By: Carlos Pérez on March 24, 2014
at 3:05 am
Do you think that tying military aid to human rights issues in Colombia would make any dent in injustice and impunity there?
I remembered a question from Kate Doyle, National Security Archive, in an article about US military support of Colombia (http://www.nytimes.com/roomfordebate/2013/04/07/a-lesson-in-futilty-for-the-pentagon/a-wretched-record-of-military-cooperation):
“Beyond the question of military aid, what could have been achieved if the
United States had invested those millions instead in educational
institutions, the economies and the justice systems of Central America?”

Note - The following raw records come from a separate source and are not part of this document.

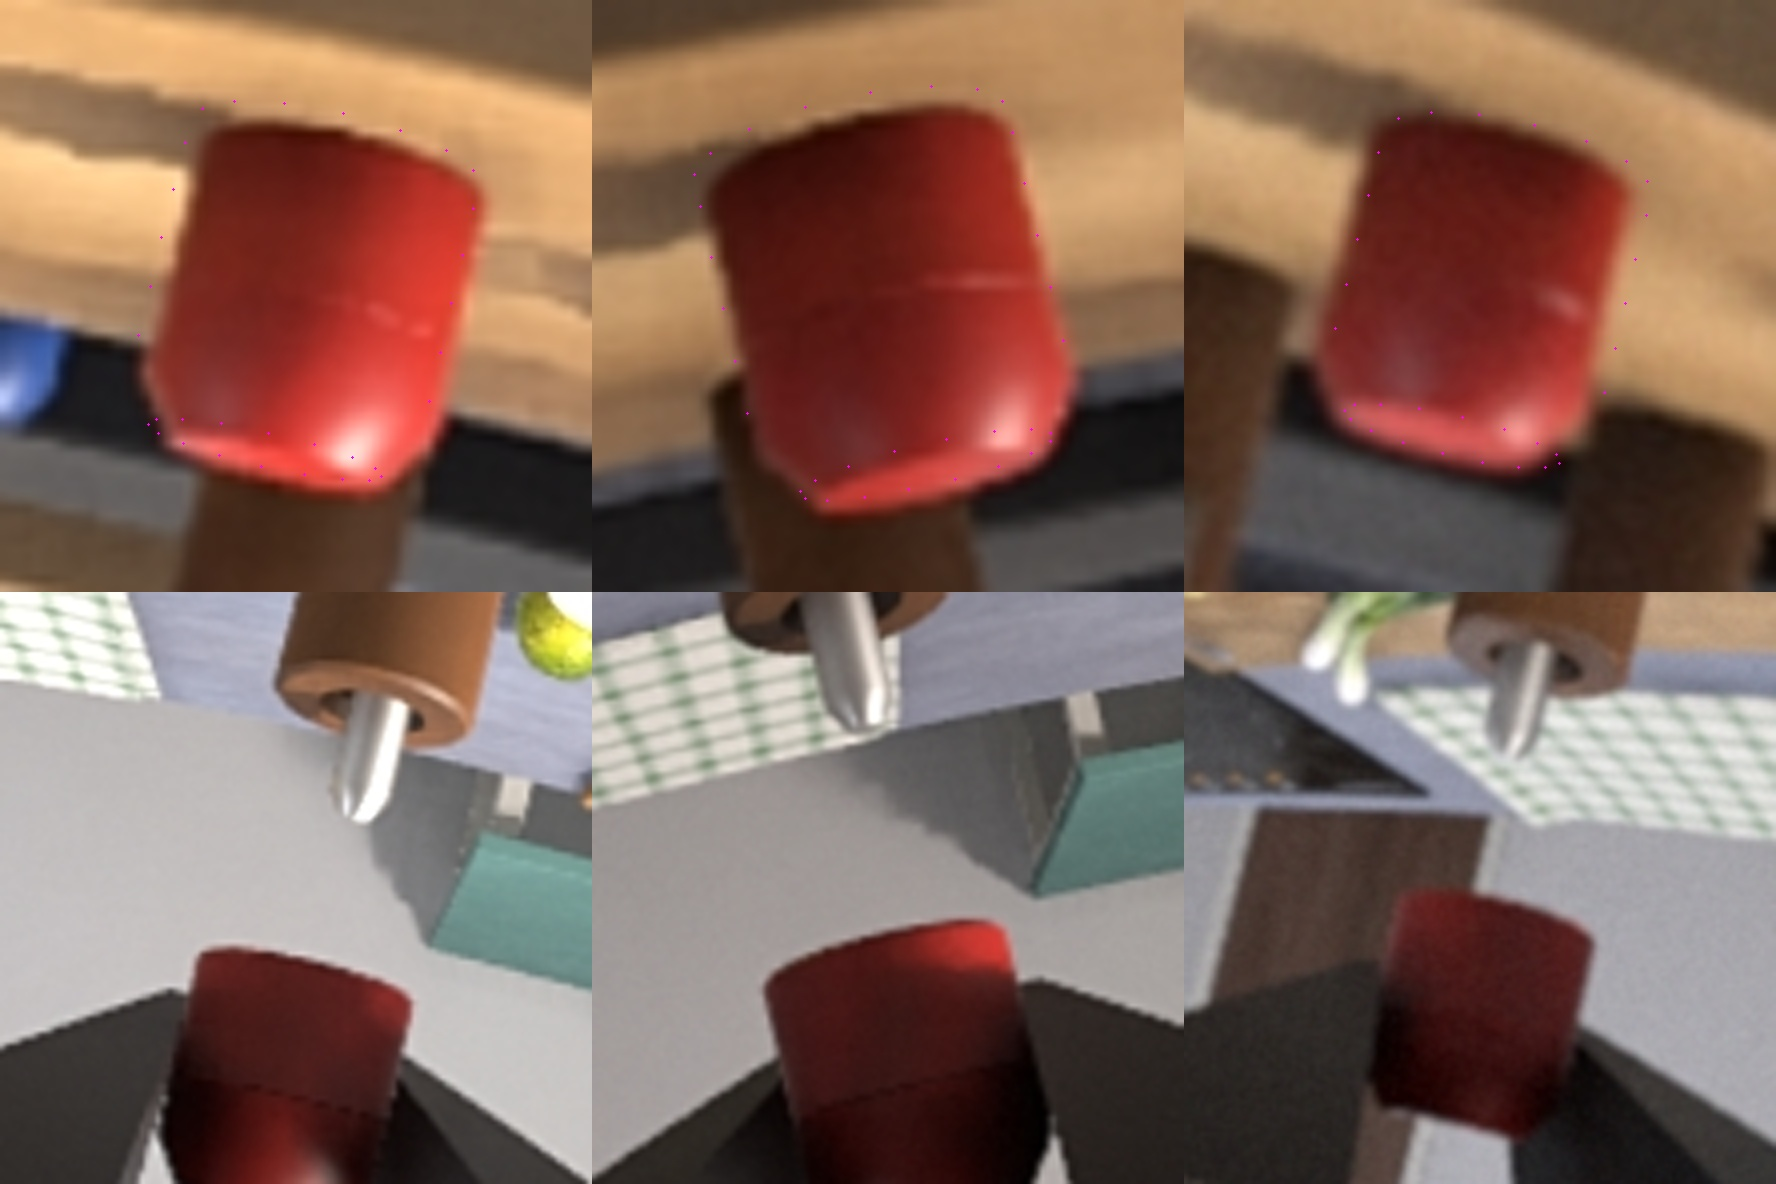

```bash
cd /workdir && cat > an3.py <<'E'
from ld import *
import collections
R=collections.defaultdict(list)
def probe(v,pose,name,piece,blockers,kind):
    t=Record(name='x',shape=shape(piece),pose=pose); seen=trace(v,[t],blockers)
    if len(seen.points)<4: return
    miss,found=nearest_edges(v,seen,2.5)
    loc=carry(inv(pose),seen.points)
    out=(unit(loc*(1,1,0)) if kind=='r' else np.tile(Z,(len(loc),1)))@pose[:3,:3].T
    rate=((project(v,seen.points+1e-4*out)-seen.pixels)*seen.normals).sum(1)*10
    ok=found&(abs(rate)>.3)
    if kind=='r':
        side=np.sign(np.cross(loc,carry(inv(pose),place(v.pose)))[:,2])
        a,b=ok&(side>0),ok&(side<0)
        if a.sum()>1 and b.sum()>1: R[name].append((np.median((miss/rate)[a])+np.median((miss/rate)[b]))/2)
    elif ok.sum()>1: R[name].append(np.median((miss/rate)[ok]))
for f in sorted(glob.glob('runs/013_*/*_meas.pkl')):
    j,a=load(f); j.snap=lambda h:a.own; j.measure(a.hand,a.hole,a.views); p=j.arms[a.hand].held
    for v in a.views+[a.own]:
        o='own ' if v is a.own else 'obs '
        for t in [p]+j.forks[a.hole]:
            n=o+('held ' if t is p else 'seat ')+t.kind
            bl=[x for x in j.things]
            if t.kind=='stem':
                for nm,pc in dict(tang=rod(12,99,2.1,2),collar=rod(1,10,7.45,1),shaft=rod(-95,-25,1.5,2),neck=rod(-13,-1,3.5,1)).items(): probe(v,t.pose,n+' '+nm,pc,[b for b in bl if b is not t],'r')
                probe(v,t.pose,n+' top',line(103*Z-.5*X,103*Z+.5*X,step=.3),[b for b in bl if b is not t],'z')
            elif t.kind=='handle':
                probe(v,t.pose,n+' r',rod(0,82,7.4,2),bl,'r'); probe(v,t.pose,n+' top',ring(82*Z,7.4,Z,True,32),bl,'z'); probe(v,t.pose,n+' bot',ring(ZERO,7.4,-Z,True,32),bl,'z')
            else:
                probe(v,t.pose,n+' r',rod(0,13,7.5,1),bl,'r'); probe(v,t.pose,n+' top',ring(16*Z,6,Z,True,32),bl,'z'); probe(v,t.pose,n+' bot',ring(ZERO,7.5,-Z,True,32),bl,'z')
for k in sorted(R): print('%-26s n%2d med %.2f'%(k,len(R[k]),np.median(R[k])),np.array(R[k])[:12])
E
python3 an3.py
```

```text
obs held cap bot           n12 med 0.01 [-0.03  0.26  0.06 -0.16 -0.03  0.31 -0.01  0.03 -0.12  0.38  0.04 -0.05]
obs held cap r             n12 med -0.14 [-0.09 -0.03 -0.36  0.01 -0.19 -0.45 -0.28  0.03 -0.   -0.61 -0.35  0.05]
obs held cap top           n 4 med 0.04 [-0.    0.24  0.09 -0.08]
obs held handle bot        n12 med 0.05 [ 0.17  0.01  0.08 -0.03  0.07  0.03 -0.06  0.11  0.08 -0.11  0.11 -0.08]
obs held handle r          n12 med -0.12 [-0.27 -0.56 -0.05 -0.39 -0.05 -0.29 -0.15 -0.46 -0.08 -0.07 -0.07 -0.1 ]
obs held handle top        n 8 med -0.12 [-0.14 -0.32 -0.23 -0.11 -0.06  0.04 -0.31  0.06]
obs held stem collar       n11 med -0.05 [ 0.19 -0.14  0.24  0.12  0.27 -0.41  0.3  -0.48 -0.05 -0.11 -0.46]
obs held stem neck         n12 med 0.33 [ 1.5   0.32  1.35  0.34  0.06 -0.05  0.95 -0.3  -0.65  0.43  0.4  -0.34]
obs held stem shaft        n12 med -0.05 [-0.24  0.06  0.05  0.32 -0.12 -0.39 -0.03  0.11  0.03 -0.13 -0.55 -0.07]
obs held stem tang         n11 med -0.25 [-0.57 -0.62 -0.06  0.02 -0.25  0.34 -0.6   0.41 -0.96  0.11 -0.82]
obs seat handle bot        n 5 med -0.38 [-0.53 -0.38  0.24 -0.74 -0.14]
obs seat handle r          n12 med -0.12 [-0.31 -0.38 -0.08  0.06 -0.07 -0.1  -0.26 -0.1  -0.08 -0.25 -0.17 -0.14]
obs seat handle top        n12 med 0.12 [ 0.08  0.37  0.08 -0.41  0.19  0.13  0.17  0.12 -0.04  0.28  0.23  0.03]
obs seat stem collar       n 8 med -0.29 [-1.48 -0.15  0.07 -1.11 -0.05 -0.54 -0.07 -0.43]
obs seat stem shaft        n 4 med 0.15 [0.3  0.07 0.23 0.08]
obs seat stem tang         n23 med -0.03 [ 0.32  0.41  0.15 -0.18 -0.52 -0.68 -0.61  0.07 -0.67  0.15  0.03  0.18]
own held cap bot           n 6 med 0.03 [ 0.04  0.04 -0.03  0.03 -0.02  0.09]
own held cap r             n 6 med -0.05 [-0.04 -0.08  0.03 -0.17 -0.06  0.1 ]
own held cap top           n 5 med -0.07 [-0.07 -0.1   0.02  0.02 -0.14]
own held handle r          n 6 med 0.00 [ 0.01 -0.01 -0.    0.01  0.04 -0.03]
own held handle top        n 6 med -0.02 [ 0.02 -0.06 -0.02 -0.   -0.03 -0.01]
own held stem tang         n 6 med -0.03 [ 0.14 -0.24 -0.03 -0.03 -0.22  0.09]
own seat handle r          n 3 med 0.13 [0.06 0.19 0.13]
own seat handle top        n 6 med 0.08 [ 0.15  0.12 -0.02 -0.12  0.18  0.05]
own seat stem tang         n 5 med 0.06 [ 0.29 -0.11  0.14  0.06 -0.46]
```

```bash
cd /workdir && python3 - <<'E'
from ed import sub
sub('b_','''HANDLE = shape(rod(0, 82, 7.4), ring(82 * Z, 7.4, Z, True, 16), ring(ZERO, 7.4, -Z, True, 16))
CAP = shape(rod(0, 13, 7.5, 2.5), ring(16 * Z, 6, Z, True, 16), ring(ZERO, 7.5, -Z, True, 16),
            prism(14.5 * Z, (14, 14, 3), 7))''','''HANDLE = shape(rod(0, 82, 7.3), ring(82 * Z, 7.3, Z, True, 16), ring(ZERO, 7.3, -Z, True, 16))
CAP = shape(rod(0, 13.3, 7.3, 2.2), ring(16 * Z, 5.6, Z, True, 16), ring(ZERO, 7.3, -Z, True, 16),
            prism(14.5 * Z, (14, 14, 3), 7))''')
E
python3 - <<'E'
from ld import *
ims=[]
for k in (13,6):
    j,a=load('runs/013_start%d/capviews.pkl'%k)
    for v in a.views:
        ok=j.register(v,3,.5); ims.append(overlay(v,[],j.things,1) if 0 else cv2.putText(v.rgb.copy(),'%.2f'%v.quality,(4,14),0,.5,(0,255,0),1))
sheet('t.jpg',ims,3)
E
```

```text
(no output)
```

I asked her how the US could support the Colombian justice system and she had these suggestions:
“Investment in long-term “capacitación” (training/skills) for judges, prosecutors, defense lawyers. Support for anti-corruption initiatives within the judicial system. US aid dollars to judicial and law enforcement institutions (such as the Public Ministries and General National Prosecutors, which investigate and prosecute crime). Investment in national law schools and other legal educational institutions. Creation of visiting-students program so that Latin American law students can spend a semester, a year, or the full three years at cooperating international law schools (in the US, Spain, other
countries with great schools). Support for research institutions and civil
society groups that promote judicial research and reform. Regional and
international conferences that promote dialogue and experience-sharing among judges or lawyers.”
Unfortunately, people cannot make headway on this matter if lawyers, judges, farmers, etc. involved in land restitution cannot be protected from those who would harm them.